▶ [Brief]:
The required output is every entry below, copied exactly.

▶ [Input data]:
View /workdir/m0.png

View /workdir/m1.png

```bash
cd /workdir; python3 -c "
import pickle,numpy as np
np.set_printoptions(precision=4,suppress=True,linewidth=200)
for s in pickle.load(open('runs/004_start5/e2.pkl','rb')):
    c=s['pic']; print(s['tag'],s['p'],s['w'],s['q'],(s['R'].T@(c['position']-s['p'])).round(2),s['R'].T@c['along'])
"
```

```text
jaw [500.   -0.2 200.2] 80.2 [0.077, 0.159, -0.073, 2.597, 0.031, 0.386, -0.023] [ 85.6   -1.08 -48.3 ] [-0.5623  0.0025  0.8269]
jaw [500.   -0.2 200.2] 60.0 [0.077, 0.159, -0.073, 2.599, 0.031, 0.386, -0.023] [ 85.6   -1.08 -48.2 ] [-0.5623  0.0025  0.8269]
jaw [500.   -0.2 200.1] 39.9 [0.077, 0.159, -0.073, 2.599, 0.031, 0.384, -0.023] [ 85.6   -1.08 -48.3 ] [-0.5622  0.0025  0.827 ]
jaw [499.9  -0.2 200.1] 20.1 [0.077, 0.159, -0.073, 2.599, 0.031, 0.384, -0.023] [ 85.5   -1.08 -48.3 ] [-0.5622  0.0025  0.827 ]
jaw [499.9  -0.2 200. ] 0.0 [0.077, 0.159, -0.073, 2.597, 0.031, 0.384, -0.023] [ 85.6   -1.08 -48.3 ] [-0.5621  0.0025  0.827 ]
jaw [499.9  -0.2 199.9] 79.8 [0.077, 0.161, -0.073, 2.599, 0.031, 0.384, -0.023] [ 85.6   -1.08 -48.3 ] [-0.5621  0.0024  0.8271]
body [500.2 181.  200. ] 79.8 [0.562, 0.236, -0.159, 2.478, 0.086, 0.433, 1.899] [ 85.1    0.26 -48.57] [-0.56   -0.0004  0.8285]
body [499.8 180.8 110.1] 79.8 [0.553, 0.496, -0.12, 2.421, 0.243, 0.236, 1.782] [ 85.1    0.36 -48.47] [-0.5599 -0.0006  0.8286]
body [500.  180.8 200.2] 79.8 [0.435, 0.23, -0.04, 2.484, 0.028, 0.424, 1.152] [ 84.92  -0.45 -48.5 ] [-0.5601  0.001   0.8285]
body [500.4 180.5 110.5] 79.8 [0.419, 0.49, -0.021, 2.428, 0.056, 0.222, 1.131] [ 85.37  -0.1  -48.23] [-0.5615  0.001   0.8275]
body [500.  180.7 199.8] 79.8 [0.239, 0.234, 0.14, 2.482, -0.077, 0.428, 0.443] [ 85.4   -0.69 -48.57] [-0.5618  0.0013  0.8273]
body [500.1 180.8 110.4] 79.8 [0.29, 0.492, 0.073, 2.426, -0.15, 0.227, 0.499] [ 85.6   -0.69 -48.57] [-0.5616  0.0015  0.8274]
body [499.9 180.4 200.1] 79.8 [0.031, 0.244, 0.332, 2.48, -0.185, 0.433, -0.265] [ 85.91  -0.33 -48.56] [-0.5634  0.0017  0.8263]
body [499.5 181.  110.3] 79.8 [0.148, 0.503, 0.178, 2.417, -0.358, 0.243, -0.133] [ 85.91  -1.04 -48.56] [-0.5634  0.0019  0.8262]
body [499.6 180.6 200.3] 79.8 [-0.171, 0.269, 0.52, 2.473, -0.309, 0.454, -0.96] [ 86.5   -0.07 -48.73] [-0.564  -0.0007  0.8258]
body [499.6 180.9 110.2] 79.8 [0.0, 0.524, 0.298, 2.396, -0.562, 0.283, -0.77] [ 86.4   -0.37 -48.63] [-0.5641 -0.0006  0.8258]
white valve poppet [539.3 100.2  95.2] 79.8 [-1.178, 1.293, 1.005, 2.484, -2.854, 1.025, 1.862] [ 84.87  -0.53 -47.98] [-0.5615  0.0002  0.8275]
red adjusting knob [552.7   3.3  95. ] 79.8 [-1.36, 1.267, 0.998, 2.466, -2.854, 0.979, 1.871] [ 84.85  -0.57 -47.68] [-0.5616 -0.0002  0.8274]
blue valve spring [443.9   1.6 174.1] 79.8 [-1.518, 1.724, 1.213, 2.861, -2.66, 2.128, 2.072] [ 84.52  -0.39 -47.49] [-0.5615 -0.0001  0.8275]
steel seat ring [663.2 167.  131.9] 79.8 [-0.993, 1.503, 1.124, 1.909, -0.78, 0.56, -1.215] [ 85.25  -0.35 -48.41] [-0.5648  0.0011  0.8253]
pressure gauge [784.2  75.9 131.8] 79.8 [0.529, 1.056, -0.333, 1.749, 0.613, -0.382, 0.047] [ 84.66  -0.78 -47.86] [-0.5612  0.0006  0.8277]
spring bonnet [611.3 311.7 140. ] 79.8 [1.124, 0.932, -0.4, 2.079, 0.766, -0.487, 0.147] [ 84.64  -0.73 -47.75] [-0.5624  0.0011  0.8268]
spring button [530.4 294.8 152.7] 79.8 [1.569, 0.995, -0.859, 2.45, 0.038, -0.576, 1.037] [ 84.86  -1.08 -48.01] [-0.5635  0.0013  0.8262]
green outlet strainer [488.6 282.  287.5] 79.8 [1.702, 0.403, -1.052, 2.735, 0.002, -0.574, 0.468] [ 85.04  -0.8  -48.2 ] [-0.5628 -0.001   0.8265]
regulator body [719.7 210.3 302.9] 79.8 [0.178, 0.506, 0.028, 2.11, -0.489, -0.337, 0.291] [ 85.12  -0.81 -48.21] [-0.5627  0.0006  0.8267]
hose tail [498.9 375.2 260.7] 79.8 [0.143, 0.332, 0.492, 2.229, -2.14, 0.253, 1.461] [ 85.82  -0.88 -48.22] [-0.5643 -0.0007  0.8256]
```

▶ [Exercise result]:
View /workdir/m0.png

View /workdir/m1.png

```bash
cd /workdir; python3 -c "
import pickle,numpy as np
np.set_printoptions(precision=4,suppress=True,linewidth=200)
for s in pickle.load(open('runs/004_start5/e2.pkl','rb')):
    c=s['pic']; print(s['tag'],s['p'],s['w'],s['q'],(s['R'].T@(c['position']-s['p'])).round(2),s['R'].T@c['along'])
"
```

```text
jaw [500.   -0.2 200.2] 80.2 [0.077, 0.159, -0.073, 2.597, 0.031, 0.386, -0.023] [ 85.6   -1.08 -48.3 ] [-0.5623  0.0025  0.8269]
jaw [500.   -0.2 200.2] 60.0 [0.077, 0.159, -0.073, 2.599, 0.031, 0.386, -0.023] [ 85.6   -1.08 -48.2 ] [-0.5623  0.0025  0.8269]
jaw [500.   -0.2 200.1] 39.9 [0.077, 0.159, -0.073, 2.599, 0.031, 0.384, -0.023] [ 85.6   -1.08 -48.3 ] [-0.5622  0.0025  0.827 ]
jaw [499.9  -0.2 200.1] 20.1 [0.077, 0.159, -0.073, 2.599, 0.031, 0.384, -0.023] [ 85.5   -1.08 -48.3 ] [-0.5622  0.0025  0.827 ]
jaw [499.9  -0.2 200. ] 0.0 [0.077, 0.159, -0.073, 2.597, 0.031, 0.384, -0.023] [ 85.6   -1.08 -48.3 ] [-0.5621  0.0025  0.827 ]
jaw [499.9  -0.2 199.9] 79.8 [0.077, 0.161, -0.073, 2.599, 0.031, 0.384, -0.023] [ 85.6   -1.08 -48.3 ] [-0.5621  0.0024  0.8271]
body [500.2 181.  200. ] 79.8 [0.562, 0.236, -0.159, 2.478, 0.086, 0.433, 1.899] [ 85.1    0.26 -48.57] [-0.56   -0.0004  0.8285]
body [499.8 180.8 110.1] 79.8 [0.553, 0.496, -0.12, 2.421, 0.243, 0.236, 1.782] [ 85.1    0.36 -48.47] [-0.5599 -0.0006  0.8286]
body [500.  180.8 200.2] 79.8 [0.435, 0.23, -0.04, 2.484, 0.028, 0.424, 1.152] [ 84.92  -0.45 -48.5 ] [-0.5601  0.001   0.8285]
body [500.4 180.5 110.5] 79.8 [0.419, 0.49, -0.021, 2.428, 0.056, 0.222, 1.131] [ 85.37  -0.1  -48.23] [-0.5615  0.001   0.8275]
body [500.  180.7 199.8] 79.8 [0.239, 0.234, 0.14, 2.482, -0.077, 0.428, 0.443] [ 85.4   -0.69 -48.57] [-0.5618  0.0013  0.8273]
body [500.1 180.8 110.4] 79.8 [0.29, 0.492, 0.073, 2.426, -0.15, 0.227, 0.499] [ 85.6   -0.69 -48.57] [-0.5616  0.0015  0.8274]
body [499.9 180.4 200.1] 79.8 [0.031, 0.244, 0.332, 2.48, -0.185, 0.433, -0.265] [ 85.91  -0.33 -48.56] [-0.5634  0.0017  0.8263]
body [499.5 181.  110.3] 79.8 [0.148, 0.503, 0.178, 2.417, -0.358, 0.243, -0.133] [ 85.91  -1.04 -48.56] [-0.5634  0.0019  0.8262]
body [499.6 180.6 200.3] 79.8 [-0.171, 0.269, 0.52, 2.473, -0.309, 0.454, -0.96] [ 86.5   -0.07 -48.73] [-0.564  -0.0007  0.8258]
body [499.6 180.9 110.2] 79.8 [0.0, 0.524, 0.298, 2.396, -0.562, 0.283, -0.77] [ 86.4   -0.37 -48.63] [-0.5641 -0.0006  0.8258]
white valve poppet [539.3 100.2  95.2] 79.8 [-1.178, 1.293, 1.005, 2.484, -2.854, 1.025, 1.862] [ 84.87  -0.53 -47.98] [-0.5615  0.0002  0.8275]
red adjusting knob [552.7   3.3  95. ] 79.8 [-1.36, 1.267, 0.998, 2.466, -2.854, 0.979, 1.871] [ 84.85  -0.57 -47.68] [-0.5616 -0.0002  0.8274]
blue valve spring [443.9   1.6 174.1] 79.8 [-1.518, 1.724, 1.213, 2.861, -2.66, 2.128, 2.072] [ 84.52  -0.39 -47.49] [-0.5615 -0.0001  0.8275]
steel seat ring [663.2 167.  131.9] 79.8 [-0.993, 1.503, 1.124, 1.909, -0.78, 0.56, -1.215] [ 85.25  -0.35 -48.41] [-0.5648  0.0011  0.8253]
pressure gauge [784.2  75.9 131.8] 79.8 [0.529, 1.056, -0.333, 1.749, 0.613, -0.382, 0.047] [ 84.66  -0.78 -47.86] [-0.5612  0.0006  0.8277]
spring bonnet [611.3 311.7 140. ] 79.8 [1.124, 0.932, -0.4, 2.079, 0.766, -0.487, 0.147] [ 84.64  -0.73 -47.75] [-0.5624  0.0011  0.8268]
spring button [530.4 294.8 152.7] 79.8 [1.569, 0.995, -0.859, 2.45, 0.038, -0.576, 1.037] [ 84.86  -1.08 -48.01] [-0.5635  0.0013  0.8262]
green outlet strainer [488.6 282.  287.5] 79.8 [1.702, 0.403, -1.052, 2.735, 0.002, -0.574, 0.468] [ 85.04  -0.8  -48.2 ] [-0.5628 -0.001   0.8265]
regulator body [719.7 210.3 302.9] 79.8 [0.178, 0.506, 0.028, 2.11, -0.489, -0.337, 0.291] [ 85.12  -0.81 -48.21] [-0.5627  0.0006  0.8267]
hose tail [498.9 375.2 260.7] 79.8 [0.143, 0.332, 0.492, 2.229, -2.14, 0.253, 1.461] [ 85.82  -0.88 -48.22] [-0.5643 -0.0007  0.8256]
```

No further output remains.